Espèces en péril
La braya de Fernald
Quel est le statut de la braya de Fernald ?
La braya de Fernald partage son habitat avec une autre
plante qui lui ressemble beaucoup, la braya de Long. La braya de Long est
une espèce en
voie de disparition, c’est-à-dire qu’elle risque de
disparaître très bientôt de la surface de la planète
si les humains continuent à perturber son habitat.
En 1997, le Comité sur la situation des espèces en
péril (COSEPAC)
a placé la braya de Fernald sur la liste des espèces menacées
au Canada.
Elle est donc protégée au niveau fédéral par
la Loi
sur les espèces en péril.
En 2002, cette plante a été placée sous la protection
de la loi sur les espèces en péril de la province de Terre-Neuve
(Newfoundland’s Endangered Species Act).
Il est illégal d’abîmer cette plante. Il faut éviter
de la cueillir, de la piétiner ou de l’endommager de quelque
façon que ce soit.
Pourquoi la braya de Fernald est-elle en danger?

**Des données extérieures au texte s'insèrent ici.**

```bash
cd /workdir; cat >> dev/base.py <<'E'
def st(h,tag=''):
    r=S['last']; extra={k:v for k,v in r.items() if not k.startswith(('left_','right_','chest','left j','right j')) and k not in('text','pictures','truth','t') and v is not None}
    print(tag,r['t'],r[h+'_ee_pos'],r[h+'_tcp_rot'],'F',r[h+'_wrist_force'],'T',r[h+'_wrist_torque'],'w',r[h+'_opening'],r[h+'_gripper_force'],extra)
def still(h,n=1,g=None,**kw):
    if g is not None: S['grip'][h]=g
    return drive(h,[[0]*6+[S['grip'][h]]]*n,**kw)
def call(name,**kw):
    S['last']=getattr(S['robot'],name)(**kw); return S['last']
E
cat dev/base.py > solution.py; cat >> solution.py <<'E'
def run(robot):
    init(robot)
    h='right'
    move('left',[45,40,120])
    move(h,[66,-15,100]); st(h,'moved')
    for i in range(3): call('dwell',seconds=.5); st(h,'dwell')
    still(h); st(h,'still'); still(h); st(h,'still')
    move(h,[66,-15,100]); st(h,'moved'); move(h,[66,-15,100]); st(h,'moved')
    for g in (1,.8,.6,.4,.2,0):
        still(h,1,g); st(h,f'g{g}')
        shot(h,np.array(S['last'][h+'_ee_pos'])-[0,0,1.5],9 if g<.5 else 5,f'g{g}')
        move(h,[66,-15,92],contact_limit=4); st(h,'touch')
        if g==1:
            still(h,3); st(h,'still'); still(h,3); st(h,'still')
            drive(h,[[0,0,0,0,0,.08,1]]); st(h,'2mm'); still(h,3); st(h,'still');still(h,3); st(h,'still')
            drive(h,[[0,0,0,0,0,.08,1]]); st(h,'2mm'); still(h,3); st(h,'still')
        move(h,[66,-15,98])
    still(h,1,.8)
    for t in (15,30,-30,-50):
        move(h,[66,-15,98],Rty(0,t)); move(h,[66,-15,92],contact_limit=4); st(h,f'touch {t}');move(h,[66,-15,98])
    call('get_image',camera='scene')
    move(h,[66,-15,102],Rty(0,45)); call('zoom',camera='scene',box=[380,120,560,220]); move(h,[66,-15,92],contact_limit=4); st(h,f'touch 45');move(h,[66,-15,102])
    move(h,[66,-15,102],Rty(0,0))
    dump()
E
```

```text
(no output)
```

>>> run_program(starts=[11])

La perte d’habitat est le principal danger qui guette la braya de Fernald.
Les activités humaines en sont la cause :
- L’exploitation de carrières a détruit de grandes
surfaces de landes calcaires. Cela demeure la principale menace à
la survie de l’espèce.
- La construction de routes a détruit un bon pourcentage des terrains
de landes calcaires au cours des 20 dernières années.
- La circulation de véhicules hors-route abîme les plantes
et compacte le gravier calcaire : le sol devient alors inutilisable pour
beaucoup de plantes.
Ces activités n’affectent pas que la braya de Fernald, elles
nuisent aussi à plusieurs autres éléments de son écosystème.
Les landes calcaires représentent 1% du territoire
de l’île de Terre-Neuve. Elles se trouvent le long de la côte
Ouest de la «Great Northern Peninsula», dans la portion nord-ouest
de l’île de Terre-Neuve. La braya de Fernald ne se trouve
qu’à 14 endroits le long de cette côte.
© Parcs Canada / Michael Burzinski
La braya de Fernald est aussi menacée par certains insectes et escargots
herbivores.
Par exemple, chaque été, un papillon de nuit exotique
est transporté par le vent depuis les États-Unis jusque sur
l’île de Terre-neuve : sa chenille peut causer des dommages importants
dans les petites populations de braya.